Nama Rokan pada masa belum tentu disebut persis sama dengan zaman kuno. Nama kerap menunjukkan arti (toponimi). Nama Rokan pada zaman doeloe ada yang mirip dengan nama kelompok penduduk Arcat di pantai timur Sumatra (antara Labuhan Batu dan Bengkalis yang sekarang). Nama yang mirip di Birma adalah Aracan. Tentu saja nama aroe dalam penamaan sungai seperti sungai Batang Arau di Padang, sungai Saroematinggi di Angkola, sungai Baroemoen di Padang Lawas dan sungai Ambuaru di Langkat. Pun demikian nama sungai Kampar atau sungai Siak. Nama Kampar mirip dengan kamper (benzoin). Tentu saja nama-nama Bangkinang, Bengkalis, Bangka dan Bangko dan Bengkoeloe.

Nama-nama kuno kurang bermakna jika ditarik garis lurus dari zaman kuno ke masa kini (berdasarkan data teks atau peta), tetapi akan lebih mudah dipahami jika nama-nama pada era yang sama deperbandingkan dengan wilayah yang lebih luas. Hal itulah yang terjadi soal nama-nama geografis dalam menafsirkan toponimi.  Untuk memperkayanya dapat digunakan topografi pada masa kini apakah berdasarkan data citra satelit (googlemaps atau googleearth) dan data video (handcame atau vidieo drone) yang diupload di Youtube. Dalam hal ini sejarah wilayah Rokan penting untuk memahami peradaban awal pada zaman kuno dengan adanya situs kuno candi yang dikenal pada masa ini candi Muara Takus. Yang menjadi persoalan adalah bahwa navigasi pelayaran (laut dan sungai) pada zaman kuno begitu penting yang dapat dijadikan sebagai navigasasi dalam pengumpulan data dan analisis sejarah zaman kuno. Pertanyaannya: Apakah candi Muara Takus dalam arti geografis dan toponimi terhubung dengan hulu sungai Rokan atau hulu sungai Kampar.

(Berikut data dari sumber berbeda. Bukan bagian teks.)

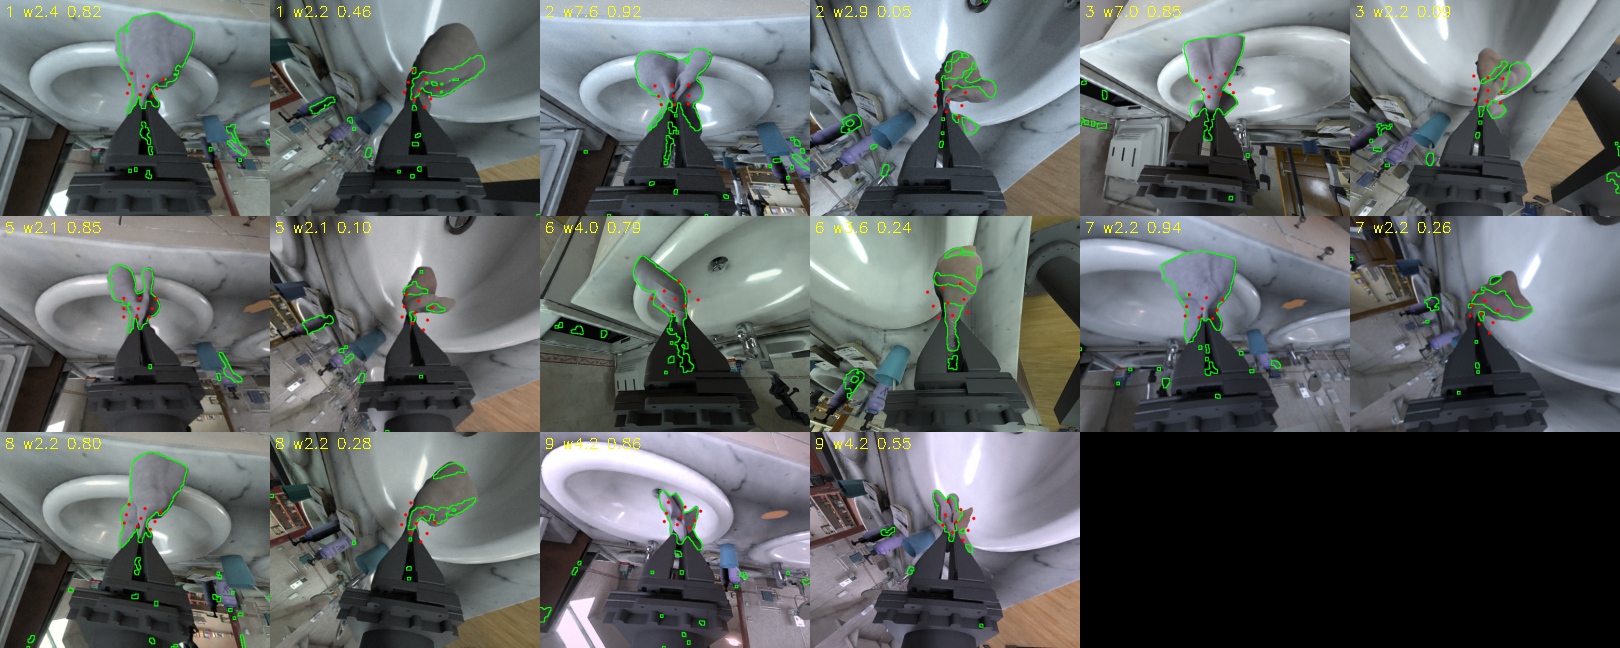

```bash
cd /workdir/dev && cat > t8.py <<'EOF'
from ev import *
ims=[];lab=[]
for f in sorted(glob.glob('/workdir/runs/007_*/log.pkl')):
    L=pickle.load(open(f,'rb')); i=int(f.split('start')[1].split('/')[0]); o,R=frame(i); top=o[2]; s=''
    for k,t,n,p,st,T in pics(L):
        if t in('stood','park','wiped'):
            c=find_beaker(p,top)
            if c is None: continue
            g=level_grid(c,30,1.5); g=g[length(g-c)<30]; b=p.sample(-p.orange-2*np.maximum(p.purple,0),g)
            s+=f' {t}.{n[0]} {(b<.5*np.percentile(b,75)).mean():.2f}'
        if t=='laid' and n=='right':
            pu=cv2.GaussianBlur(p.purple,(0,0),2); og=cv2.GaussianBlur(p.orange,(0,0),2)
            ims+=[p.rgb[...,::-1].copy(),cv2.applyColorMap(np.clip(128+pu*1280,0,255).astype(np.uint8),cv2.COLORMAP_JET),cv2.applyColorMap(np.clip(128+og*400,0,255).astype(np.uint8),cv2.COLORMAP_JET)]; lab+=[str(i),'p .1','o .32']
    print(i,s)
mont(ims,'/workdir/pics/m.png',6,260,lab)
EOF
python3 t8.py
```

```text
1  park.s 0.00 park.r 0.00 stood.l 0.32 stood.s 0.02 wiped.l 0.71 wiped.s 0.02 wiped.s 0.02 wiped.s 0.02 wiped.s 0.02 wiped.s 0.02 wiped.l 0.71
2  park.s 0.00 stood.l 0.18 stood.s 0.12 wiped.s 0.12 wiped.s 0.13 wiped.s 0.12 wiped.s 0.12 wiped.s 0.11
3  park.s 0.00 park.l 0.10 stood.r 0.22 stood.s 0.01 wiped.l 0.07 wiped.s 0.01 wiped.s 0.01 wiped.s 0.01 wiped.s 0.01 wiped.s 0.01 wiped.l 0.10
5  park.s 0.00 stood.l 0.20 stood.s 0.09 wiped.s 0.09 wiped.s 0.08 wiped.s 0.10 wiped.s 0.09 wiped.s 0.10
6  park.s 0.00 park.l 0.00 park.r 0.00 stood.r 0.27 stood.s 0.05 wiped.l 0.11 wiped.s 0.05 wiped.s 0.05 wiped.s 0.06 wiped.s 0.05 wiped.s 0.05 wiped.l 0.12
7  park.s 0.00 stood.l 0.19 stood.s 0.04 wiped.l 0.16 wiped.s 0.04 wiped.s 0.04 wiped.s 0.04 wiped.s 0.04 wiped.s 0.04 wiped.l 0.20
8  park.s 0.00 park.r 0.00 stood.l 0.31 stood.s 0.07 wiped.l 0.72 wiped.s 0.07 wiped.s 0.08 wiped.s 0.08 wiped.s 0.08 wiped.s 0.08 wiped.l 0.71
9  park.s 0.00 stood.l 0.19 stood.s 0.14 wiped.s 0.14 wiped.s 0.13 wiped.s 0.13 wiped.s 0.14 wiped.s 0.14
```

Lantas bagaimana sejarah Rokan di provinsi Riau? Apakah sejarah Rokan terkait dengan kelompok-kelompok penduduk atau hanya sekadar nama sungai? Satu hal yang penting di hulu sungai Rokan terdapat sebaran percandian yang banyak di Padang Lawas (Tapanuli) dan satu candi di Muara Takus (dekat Bangkinang). Lalu apakah keberadaan candi Muara Takus pada zaman kuno merujuk pada hulu sungai Kampar atau hulu sungai Rokan? Pertanyaan-pertanyaan tersebut tentu saja tidak penting-penting amat, tetapi jika digabungkan untuk menjawab satu pertanyaan tunggal  bisa memiliki makna: Apakah sejarah Rokan terhubung dengan peradaban di Mandailing dan Angkola? Seperti kata ahli sejarah tempo doeloe, semuanya ada permulaan. Untuk menambah pengetahuan dan meningkatkan wawasan sejarah nasional, mari kita telusuri sumber-sumber tempo doeloe.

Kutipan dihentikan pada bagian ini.